所以我有一个我正在使用的2D角色阵列。每个空间可以被“C”,“M”或“N”(意思不重要)占据。我有两个方法,一个检查元素周围的4个空格,另一个检查元素周围的8个空格。这是前者。
public boolean checkAnySpace4(char[][] grid, int x, int y)
{
if(grid[x-1][y] == 'N' || grid[x-1][y] == 'M'|| grid[x-1][y] == 'C')
{
return false;
}
if(grid[x-1][y-1] == 'N' || grid[x-1][y-1] == 'M'|| grid[x][y-1] == 'C')
{
return false;
}
if(grid[x][y-1] == 'N' || grid[x][y-1] == 'M'|| grid[x][y-1] == 'C')
{
return false;
}
if(grid[x+1][y] == 'N' || grid[x+1][y] == 'M'|| grid[x+1][y] == 'C')
{
return false;
}
else
return true;
}
我只是希望方法在任何周围元素(无论是4还是8)已被占用时返回false,如果所有元素都已打开,则返回true。

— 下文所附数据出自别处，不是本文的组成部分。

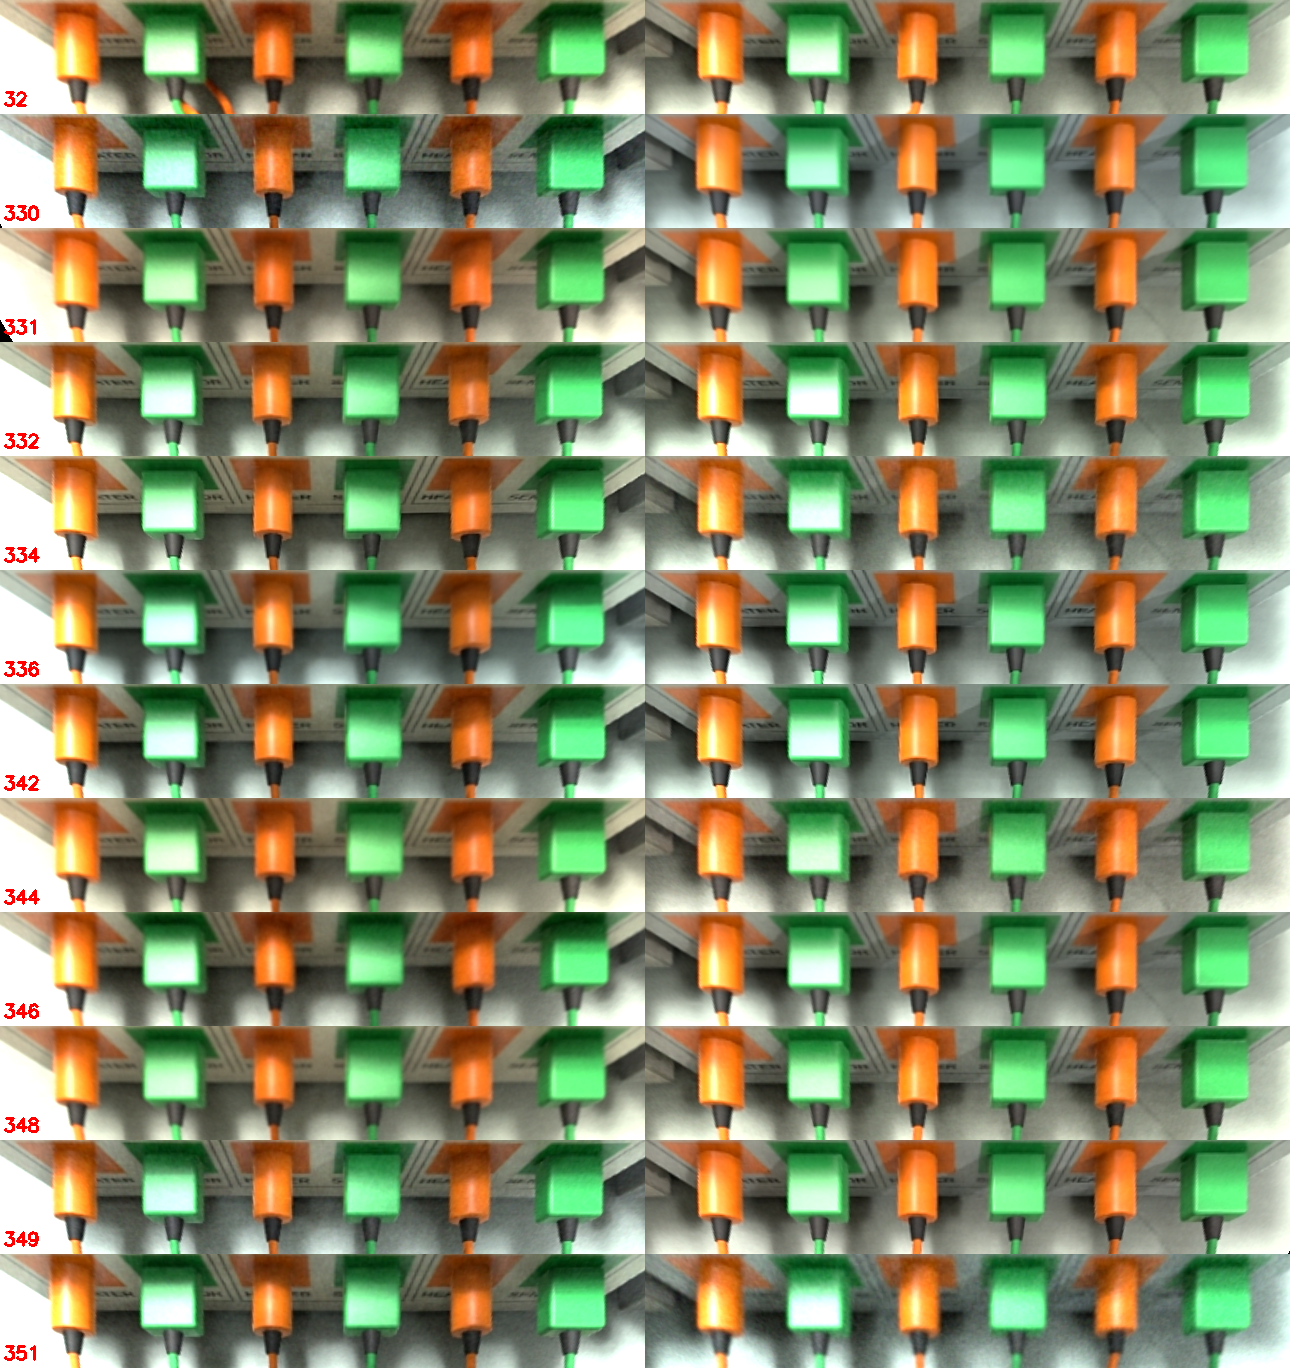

我该怎么做才能得到IndexOutOfBounds错误?
编辑:这是代码的其余部分。
public void start(int steps)
{
char [][] grid = new char[25][25];
int numCells = 0;
while (numCells < 10) {
//System.out.println("step = " + i);
int random = (int) Math.floor((Math.random() * 24));
int random2 = (int) Math.floor((Math.random() * 24));
if(checkGrid(grid, random, random2) == true) //if current cell is empty
{
addCellToGrid(grid, random, random2, 'N');//add cell with different coordinates
numCells++;
}
}
printGrid(grid);
System.out.print("exiting before steps");
//System.exit(-1);
/*
* Fix array index out of bounds error
*
*/
for(int i = 0; i < steps; i++)//populate array
{
for(int j = 0; j < 25; j++)
{
for(int k = 0; k < 25; k++)
{
if(new Random().nextDouble() <= (1-e)) //probability that cell dies
{
die(grid, j, k);
continue;
}
else ////if not dead, mutate with prob p_n for N,M cells, p_c for C cells
{
if(new Random().nextDouble() <= m) //mutate with prob m
{
mutate(grid, j,k);//mutate cell
if(grid[j][k] == 'N' || grid[j][k] == 'M')//if cell is type N or M
{
if(checkAnySpace4(grid, j, k))//if cell has space to divide
{
if(new Random().nextDouble() <= p_n)//divide with probability p_n
{
divide(grid, j, k);//divide cell
}
}
else
{
continue; //cell does not divide, do nothing
}
}
}
if(grid[j][k] == 'C')//C grid[j][k]s cannot mutate
{
if(checkAnySpace8(grid, j, k))//if cell has space to divide
{
if(new Random().nextDouble() <= p_c)//divide with probability p_c
{
divide(grid, j, k);//divide cell
}
}
}
}
}
}
}
printGrid(grid);
}
在checkAnySpace4方法的第一个if语句中抛出错误。
答案 0 :(得分:0)
在函数中再添加两个变量:size_x和size_y到函数。
然后:
public boolean checkAnySpace4(char[][] grid, int x, int y, int size_x, int size_y)
{
if(x == 0 || y == 0 || x == size_x || y == size_y){
/*complain on the console or raise an exception*/
return false;
}
if(grid[x-1][y] == 'N' || grid[x-1][y] == 'M'|| grid[x-1][y] == 'C')
{
return false;
}
if(grid[x-1][y-1] == 'N' || grid[x-1][y-1] == 'M'|| grid[x][y-1] == 'C')
{
return false;
}
if(grid[x][y-1] == 'N' || grid[x][y-1] == 'M'|| grid[x][y-1] == 'C')
{
return false;
}
if(grid[x+1][y] == 'N' || grid[x+1][y] == 'M'|| grid[x+1][y] == 'C')
{
return false;
}
else
return true;
}
您可能需要从size_x和size_y中减去1。